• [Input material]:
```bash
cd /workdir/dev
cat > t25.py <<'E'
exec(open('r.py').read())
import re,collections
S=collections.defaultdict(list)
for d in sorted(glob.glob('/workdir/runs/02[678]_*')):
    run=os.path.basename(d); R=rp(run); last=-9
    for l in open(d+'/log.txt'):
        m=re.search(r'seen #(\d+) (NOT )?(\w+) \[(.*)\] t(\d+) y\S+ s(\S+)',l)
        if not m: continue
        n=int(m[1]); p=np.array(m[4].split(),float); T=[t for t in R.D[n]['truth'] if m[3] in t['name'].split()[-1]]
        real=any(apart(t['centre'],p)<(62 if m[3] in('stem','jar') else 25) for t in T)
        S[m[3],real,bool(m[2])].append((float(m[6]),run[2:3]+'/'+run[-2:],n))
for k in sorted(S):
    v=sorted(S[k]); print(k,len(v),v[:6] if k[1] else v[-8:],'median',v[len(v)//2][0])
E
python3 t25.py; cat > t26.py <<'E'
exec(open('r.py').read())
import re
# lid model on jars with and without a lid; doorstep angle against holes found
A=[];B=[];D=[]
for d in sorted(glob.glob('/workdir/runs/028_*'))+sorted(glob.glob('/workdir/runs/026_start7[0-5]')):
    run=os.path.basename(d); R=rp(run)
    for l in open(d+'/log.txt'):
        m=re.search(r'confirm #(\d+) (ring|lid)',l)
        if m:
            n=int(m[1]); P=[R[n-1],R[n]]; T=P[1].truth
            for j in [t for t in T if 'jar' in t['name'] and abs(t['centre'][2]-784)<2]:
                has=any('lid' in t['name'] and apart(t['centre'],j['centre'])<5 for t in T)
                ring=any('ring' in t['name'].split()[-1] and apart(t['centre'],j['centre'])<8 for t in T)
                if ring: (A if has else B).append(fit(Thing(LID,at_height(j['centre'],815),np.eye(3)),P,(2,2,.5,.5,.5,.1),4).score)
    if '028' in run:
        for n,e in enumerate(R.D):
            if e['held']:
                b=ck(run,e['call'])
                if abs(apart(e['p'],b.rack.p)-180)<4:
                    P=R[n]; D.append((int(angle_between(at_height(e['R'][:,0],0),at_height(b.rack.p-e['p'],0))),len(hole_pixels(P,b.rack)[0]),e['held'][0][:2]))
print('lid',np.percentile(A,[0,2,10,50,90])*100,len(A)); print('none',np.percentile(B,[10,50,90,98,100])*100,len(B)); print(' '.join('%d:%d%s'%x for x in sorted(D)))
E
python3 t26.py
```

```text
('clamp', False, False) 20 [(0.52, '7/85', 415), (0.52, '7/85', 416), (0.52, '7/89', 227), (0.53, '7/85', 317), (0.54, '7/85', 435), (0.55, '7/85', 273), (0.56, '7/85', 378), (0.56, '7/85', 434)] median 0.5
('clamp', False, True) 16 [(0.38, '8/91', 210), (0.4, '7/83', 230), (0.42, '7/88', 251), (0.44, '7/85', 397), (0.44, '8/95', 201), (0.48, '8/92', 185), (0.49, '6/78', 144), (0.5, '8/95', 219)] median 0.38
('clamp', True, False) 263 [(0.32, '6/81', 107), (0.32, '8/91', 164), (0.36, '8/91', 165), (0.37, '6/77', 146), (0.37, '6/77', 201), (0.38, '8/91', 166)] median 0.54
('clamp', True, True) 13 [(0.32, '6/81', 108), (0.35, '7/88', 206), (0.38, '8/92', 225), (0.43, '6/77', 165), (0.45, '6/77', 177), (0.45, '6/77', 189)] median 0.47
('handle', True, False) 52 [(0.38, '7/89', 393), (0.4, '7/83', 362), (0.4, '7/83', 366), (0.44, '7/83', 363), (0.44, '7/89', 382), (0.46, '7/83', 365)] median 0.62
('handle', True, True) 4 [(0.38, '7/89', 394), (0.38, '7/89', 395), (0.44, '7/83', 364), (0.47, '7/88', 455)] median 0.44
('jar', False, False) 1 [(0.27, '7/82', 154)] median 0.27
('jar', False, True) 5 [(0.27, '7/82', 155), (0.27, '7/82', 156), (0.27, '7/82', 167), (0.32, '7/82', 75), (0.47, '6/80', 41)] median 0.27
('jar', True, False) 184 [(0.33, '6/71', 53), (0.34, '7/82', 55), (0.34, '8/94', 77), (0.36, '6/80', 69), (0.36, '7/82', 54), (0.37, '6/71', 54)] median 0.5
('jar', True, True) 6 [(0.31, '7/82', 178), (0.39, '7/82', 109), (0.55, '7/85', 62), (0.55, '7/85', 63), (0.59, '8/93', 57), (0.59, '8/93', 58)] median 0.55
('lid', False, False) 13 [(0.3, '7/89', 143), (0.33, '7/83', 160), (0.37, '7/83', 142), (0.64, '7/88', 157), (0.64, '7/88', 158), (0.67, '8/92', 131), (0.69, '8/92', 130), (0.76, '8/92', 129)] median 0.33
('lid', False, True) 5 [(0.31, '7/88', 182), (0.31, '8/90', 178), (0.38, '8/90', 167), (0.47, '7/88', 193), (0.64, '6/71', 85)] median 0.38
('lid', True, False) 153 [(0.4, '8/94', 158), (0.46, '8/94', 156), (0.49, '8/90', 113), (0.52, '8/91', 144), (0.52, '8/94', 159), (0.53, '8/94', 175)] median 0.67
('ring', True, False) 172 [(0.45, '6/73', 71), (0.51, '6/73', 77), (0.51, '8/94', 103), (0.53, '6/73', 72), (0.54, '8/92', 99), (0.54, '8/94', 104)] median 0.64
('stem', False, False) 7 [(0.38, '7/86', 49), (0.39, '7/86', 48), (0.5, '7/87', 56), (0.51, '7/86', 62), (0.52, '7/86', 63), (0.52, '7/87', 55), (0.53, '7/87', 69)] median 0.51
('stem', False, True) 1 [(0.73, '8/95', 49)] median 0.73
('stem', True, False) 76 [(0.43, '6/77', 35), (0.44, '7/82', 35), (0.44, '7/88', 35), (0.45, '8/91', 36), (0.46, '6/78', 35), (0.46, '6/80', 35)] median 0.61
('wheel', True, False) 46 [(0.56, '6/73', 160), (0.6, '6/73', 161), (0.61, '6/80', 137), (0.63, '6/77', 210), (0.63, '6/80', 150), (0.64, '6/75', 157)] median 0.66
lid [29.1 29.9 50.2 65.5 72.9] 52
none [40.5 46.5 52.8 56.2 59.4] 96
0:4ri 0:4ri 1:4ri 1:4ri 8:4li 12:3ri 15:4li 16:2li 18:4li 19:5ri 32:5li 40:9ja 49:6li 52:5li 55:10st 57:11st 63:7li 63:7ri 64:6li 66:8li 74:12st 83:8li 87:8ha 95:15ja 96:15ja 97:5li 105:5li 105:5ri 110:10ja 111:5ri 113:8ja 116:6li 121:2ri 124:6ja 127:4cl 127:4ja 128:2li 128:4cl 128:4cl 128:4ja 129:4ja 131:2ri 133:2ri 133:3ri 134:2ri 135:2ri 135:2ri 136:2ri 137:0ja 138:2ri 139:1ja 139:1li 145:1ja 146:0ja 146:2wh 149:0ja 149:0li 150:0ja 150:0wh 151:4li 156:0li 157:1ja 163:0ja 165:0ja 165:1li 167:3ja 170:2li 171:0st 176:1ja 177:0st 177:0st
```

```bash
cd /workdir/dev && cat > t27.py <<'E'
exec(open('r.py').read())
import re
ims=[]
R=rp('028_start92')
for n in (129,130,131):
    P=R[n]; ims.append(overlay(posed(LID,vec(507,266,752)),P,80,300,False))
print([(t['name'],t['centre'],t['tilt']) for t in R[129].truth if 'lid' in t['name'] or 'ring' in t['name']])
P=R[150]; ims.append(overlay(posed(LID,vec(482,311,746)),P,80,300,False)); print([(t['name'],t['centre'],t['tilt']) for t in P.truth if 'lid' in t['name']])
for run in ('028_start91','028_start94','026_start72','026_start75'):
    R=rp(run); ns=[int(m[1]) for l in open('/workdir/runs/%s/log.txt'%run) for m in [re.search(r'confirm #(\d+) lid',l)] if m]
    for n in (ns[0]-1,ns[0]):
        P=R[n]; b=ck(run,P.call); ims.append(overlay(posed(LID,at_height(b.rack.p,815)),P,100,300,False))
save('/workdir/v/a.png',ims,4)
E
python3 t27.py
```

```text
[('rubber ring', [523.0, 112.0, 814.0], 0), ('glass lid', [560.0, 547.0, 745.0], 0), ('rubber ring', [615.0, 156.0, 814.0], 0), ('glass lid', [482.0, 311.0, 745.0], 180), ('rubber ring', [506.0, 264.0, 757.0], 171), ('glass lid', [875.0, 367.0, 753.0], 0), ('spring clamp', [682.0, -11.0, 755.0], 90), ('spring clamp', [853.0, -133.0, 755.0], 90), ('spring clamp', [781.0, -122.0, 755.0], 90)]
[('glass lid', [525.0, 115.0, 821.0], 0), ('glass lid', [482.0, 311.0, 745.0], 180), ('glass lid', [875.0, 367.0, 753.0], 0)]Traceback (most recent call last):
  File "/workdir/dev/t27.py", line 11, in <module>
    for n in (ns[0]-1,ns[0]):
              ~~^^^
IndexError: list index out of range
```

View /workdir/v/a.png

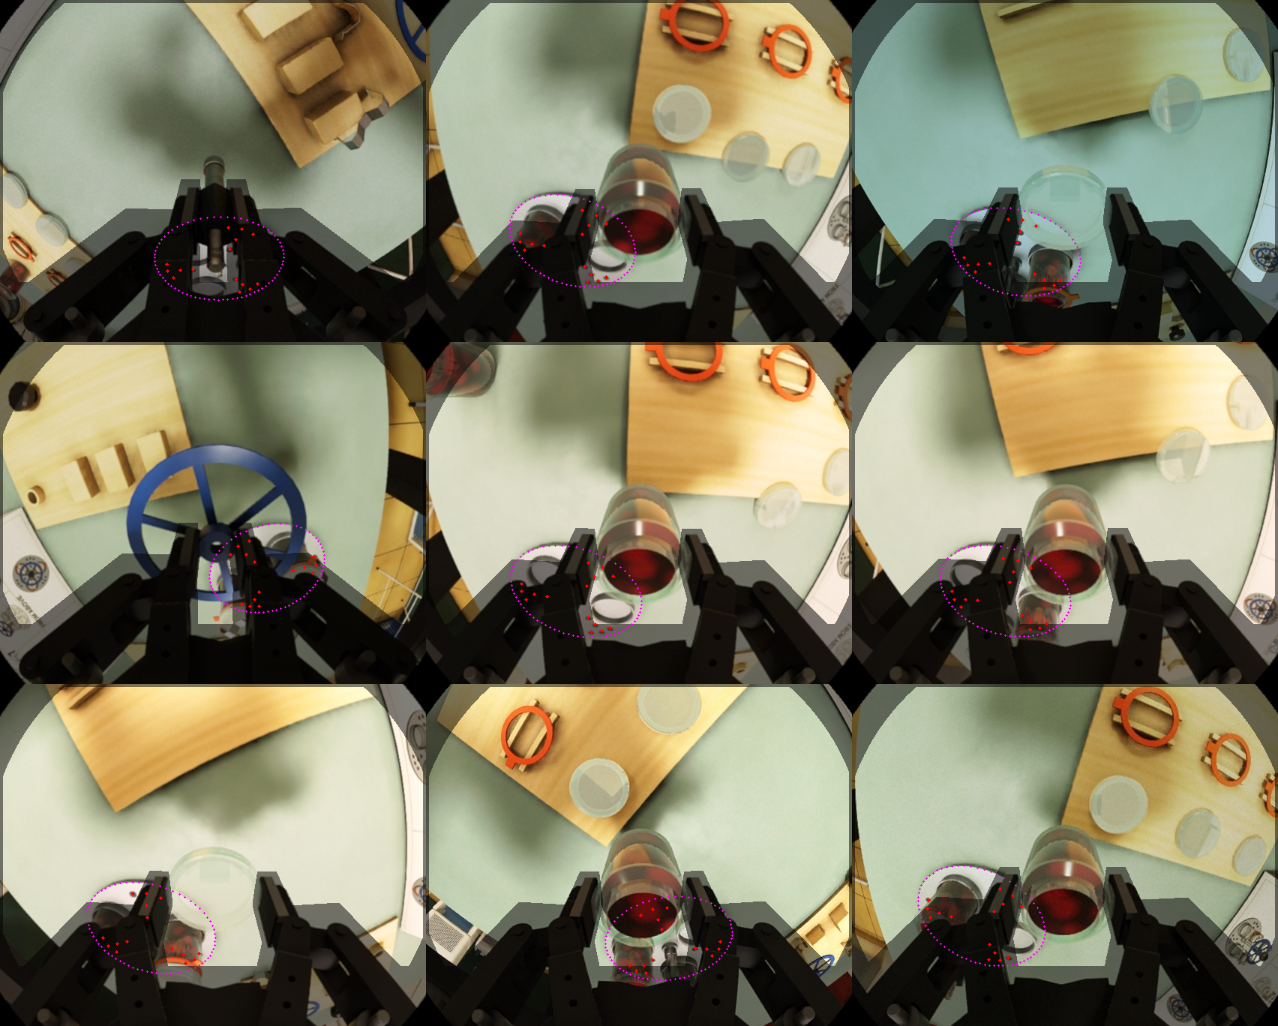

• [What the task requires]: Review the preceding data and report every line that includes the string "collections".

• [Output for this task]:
import re,collections
S=collections.defaultdict(list)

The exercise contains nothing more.